Plus the 24K standard deduction = $12K yr/$1000 each person per month.

$1000
$1333 SS
-----------

$2333 income per mo. PER PERSON without being taxed.


Otherwise a couple can make up to $19,050 yr to remain within the lowest Fed 10% tax bracket.

I have no idea if they are still paying into SS, State tax, Medicare and stuff after that but I guess plan on about 25% effective tax rate.

So one could take home a little over $1100 per mo, per person (after taxes at 25% rate) making it $3433 per person
as far as getting ss taxed the calculations are pre-deductions . they count all taxable income both earned and passive but you have two moving targets to deal with .

the more you go over the threshold , the more ss increases your magi and the more the provisional income increases the more ss gets taxed and round and round we go .

so looking at this example , which uses the old tax brackets , here is a poor guy who took an extra 1k from his ira for a vacation and voom ,that 1k saw a marginal tax rate on it of 46% of that extra money .


Harry is an individual with $36,000 of income but a hefty $22,000/year of Social Security benefits.
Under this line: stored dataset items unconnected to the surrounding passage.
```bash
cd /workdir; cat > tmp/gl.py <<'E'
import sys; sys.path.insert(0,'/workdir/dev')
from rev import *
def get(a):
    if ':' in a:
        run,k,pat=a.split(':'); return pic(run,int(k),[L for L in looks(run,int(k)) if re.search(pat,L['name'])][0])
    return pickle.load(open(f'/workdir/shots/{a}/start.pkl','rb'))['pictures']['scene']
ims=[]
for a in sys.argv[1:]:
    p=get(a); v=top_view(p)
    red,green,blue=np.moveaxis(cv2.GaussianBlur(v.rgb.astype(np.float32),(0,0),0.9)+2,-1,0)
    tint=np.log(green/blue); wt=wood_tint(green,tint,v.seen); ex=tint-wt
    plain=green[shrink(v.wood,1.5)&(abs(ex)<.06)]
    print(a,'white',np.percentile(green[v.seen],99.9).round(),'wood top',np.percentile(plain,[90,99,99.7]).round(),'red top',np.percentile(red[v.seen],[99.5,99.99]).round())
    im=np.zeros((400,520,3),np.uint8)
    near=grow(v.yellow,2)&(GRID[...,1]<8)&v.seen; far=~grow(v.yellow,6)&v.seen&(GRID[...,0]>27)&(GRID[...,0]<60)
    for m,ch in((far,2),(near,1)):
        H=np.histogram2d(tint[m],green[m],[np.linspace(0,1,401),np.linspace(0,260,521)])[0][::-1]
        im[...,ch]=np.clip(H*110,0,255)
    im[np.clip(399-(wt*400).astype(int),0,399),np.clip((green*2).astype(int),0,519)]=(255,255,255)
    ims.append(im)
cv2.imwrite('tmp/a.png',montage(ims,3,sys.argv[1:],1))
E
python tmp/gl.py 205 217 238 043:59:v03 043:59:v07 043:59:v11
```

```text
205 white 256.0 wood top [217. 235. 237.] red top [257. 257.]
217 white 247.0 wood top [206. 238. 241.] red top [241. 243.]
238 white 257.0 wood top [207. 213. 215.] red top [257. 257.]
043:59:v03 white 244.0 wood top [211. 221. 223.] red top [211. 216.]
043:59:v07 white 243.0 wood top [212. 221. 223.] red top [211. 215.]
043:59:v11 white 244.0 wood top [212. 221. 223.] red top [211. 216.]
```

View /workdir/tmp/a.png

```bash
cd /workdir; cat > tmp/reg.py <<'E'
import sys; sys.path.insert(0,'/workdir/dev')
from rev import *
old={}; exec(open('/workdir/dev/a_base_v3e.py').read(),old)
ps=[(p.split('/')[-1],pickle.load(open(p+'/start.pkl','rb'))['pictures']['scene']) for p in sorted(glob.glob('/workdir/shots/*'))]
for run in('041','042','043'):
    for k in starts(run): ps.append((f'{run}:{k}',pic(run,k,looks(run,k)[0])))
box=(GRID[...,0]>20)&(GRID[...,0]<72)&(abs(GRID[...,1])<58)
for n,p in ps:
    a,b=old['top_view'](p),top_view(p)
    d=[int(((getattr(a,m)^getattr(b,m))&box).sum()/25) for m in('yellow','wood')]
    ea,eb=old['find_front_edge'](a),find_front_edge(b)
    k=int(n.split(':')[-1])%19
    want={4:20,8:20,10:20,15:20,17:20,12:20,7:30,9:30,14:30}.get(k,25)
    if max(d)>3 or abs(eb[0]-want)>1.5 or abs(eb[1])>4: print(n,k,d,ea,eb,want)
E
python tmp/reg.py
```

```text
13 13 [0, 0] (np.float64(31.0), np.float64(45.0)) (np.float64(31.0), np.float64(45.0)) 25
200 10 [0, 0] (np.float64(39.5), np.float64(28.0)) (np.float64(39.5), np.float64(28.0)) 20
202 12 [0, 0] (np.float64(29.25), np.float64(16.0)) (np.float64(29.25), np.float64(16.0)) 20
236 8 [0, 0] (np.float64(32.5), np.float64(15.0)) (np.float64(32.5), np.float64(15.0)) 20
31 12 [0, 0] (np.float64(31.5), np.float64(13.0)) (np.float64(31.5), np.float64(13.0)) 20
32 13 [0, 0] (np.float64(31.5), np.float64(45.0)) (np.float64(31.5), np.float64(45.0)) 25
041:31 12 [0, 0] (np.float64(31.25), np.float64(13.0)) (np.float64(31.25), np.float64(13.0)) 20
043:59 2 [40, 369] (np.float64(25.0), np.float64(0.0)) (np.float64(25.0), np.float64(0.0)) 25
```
His Social Security provisional income is $36,000 + $11,000 = $47,000, which is $13,000 over the upper threshold for individuals. As a result, $15,550 of his Social Security benefits are subject to taxation (which is 50% of the amount from $25,000 to $34,000, plus 85% of the excess of provisional income above the $34,000 threshold), which puts his AGI at $51,550. Even after a standard deduction and one personal exemption, Harry's taxable income would be $51,550 - $6,100 - $3,900 = $41,550, which places him in the 25% tax bracket.

If Harry now takes an additional $1,000 from his IRA, his provisional income increases to $48,000, his taxable Social Security benefits increase to $16,400, and his AGI rises to $53,400. The net result: Harry's AGI increased by $1,850 for "just" a $1,000 IRA withdrawal, and with a 25% tax bracket his liability will be $1,850 x 25% = $462.50, which equates to a whopping $462.50 / $1,000 = 46.25% marginal tax rate!

michael kitces does an excellent job explaining how ss is taxed and the pitfalls of the calculation.